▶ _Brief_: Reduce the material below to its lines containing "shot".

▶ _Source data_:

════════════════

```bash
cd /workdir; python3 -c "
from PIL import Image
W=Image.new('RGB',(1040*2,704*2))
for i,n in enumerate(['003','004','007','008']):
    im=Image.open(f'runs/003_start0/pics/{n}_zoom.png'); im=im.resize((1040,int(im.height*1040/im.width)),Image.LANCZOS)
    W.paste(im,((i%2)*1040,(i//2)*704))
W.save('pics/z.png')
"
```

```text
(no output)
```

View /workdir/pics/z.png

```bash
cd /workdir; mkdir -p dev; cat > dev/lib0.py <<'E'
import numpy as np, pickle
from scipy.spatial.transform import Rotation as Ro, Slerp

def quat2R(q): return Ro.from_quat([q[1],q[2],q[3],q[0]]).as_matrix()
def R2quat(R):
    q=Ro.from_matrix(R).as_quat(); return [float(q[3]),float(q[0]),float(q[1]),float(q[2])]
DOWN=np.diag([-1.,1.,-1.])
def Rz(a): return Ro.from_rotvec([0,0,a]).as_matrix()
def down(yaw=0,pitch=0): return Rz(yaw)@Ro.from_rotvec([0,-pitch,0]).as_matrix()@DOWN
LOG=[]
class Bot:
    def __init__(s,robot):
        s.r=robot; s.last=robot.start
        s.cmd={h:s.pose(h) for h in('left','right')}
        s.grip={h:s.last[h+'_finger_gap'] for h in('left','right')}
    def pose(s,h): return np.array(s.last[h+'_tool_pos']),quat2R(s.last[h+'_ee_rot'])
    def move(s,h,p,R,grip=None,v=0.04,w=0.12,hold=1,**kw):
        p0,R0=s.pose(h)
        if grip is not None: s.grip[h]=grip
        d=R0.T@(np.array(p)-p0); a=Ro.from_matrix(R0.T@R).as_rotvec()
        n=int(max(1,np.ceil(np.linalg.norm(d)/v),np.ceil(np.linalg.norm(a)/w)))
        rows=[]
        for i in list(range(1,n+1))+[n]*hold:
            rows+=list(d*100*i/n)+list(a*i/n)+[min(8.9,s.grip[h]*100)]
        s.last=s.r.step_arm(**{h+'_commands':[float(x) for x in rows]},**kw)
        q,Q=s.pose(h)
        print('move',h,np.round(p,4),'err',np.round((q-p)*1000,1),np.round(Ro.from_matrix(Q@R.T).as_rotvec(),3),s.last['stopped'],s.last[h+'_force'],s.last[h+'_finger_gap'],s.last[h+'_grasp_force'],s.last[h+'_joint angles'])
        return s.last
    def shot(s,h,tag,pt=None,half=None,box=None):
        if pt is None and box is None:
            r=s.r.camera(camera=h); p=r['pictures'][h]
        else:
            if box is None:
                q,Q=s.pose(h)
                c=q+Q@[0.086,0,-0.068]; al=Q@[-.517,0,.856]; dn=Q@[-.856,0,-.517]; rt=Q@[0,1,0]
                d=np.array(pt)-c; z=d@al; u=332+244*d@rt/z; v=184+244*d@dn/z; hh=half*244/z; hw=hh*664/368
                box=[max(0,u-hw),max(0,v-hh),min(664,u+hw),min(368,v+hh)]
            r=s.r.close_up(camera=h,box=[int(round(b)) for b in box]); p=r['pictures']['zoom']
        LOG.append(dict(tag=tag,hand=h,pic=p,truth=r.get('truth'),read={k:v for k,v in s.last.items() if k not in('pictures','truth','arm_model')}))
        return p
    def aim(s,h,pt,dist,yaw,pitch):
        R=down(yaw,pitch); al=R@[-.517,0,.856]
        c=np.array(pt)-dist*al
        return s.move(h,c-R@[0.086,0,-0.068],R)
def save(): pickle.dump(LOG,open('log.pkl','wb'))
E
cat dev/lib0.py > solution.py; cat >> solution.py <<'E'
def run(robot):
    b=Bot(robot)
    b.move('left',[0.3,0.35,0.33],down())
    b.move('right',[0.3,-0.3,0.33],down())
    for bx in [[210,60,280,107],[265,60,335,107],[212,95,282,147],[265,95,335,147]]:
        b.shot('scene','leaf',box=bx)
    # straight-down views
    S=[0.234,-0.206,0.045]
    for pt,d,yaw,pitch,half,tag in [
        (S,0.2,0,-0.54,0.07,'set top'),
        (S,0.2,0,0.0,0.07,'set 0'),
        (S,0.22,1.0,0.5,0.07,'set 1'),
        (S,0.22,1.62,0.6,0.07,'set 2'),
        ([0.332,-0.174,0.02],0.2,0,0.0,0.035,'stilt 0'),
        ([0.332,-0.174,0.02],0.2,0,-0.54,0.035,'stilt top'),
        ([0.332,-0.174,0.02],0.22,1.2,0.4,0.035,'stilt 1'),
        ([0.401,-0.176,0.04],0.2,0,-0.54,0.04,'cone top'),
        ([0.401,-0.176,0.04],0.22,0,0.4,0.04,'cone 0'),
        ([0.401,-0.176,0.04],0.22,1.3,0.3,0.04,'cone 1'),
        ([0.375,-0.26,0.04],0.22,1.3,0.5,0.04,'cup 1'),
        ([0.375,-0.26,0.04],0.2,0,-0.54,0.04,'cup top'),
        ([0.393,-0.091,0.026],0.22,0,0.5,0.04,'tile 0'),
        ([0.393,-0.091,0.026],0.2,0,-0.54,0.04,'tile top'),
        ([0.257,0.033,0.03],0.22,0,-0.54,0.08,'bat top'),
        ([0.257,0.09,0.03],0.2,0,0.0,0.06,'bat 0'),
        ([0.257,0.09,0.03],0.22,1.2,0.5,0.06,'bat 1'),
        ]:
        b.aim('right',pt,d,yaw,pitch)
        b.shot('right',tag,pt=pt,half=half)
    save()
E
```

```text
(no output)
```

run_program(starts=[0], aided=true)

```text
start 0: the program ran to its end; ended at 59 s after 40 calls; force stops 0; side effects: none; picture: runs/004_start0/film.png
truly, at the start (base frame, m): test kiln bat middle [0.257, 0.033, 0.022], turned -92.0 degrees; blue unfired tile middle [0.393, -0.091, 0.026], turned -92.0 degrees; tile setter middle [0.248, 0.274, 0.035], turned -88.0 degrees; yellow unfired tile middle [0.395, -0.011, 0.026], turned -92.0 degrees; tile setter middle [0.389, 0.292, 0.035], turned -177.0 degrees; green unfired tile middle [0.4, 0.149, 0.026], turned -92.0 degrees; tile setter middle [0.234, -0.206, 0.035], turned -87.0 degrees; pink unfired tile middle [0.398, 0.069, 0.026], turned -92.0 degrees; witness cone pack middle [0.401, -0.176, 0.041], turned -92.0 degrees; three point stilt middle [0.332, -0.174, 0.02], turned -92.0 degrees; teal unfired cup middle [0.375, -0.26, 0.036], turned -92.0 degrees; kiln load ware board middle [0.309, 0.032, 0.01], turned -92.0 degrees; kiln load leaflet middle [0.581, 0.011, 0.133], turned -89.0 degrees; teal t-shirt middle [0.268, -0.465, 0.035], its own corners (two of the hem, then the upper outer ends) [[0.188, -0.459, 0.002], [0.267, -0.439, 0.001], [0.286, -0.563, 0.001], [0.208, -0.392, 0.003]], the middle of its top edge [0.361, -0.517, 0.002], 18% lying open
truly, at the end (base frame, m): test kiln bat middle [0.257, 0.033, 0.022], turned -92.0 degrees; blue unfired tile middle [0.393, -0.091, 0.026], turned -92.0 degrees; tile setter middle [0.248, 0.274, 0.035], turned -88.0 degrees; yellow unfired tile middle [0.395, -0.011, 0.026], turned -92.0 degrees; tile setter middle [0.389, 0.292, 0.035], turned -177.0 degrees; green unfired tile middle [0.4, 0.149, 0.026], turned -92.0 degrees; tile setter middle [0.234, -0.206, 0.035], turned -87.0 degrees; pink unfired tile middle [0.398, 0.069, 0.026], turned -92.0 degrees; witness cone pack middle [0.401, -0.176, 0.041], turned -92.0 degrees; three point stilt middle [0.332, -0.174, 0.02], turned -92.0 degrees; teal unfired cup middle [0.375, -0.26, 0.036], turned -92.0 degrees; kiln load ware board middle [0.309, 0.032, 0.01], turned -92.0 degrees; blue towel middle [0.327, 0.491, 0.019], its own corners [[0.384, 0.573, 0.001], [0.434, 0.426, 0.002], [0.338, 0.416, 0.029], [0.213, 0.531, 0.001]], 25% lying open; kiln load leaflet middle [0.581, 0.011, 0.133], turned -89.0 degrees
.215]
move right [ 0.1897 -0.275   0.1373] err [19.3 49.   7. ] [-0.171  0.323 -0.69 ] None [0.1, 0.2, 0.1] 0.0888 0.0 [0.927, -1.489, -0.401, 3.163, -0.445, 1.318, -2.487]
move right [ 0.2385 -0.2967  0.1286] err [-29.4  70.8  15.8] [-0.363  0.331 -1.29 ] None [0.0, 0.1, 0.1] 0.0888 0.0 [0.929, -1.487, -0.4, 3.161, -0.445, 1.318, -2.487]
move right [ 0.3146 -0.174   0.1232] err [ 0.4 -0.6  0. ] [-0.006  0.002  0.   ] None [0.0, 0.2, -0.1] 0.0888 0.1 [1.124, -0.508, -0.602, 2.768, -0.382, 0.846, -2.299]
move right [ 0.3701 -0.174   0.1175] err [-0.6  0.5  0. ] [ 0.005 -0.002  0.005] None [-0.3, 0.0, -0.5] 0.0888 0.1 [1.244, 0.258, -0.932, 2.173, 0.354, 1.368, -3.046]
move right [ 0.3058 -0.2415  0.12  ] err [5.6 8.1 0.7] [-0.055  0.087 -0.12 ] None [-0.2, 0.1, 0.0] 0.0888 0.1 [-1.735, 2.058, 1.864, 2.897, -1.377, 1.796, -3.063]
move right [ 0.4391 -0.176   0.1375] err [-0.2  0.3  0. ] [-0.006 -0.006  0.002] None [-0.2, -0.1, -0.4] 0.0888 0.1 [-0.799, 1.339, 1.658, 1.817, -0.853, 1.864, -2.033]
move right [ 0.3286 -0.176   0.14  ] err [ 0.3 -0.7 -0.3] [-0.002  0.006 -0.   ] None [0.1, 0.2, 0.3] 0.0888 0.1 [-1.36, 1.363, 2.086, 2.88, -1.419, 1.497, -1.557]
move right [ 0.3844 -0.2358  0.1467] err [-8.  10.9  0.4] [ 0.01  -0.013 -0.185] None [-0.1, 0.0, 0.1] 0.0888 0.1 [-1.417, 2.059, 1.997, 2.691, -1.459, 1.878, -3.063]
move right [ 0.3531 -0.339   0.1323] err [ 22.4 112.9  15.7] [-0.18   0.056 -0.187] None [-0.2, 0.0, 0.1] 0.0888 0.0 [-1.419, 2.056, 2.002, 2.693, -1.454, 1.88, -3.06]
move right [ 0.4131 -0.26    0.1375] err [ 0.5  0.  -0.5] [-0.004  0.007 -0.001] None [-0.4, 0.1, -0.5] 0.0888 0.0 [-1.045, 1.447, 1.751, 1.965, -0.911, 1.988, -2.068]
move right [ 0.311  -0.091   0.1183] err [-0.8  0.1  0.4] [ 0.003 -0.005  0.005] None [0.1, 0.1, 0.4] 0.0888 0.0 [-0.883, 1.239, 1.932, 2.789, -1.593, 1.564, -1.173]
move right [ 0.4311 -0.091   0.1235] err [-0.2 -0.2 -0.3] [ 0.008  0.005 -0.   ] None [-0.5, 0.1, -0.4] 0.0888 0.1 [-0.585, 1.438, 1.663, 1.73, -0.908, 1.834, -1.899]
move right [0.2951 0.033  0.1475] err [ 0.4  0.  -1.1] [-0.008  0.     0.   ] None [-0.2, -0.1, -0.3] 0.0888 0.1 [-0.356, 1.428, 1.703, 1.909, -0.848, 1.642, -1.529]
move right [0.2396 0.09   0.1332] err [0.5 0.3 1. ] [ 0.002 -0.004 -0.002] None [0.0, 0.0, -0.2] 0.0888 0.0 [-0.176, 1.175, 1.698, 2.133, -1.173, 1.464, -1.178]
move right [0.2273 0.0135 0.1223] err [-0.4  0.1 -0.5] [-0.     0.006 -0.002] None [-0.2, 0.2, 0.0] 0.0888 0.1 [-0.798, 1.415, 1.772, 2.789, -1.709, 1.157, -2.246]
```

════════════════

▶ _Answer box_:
    def shot(s,h,tag,pt=None,half=None,box=None):
        b.shot('scene','leaf',box=bx)
        b.shot('right',tag,pt=pt,half=half)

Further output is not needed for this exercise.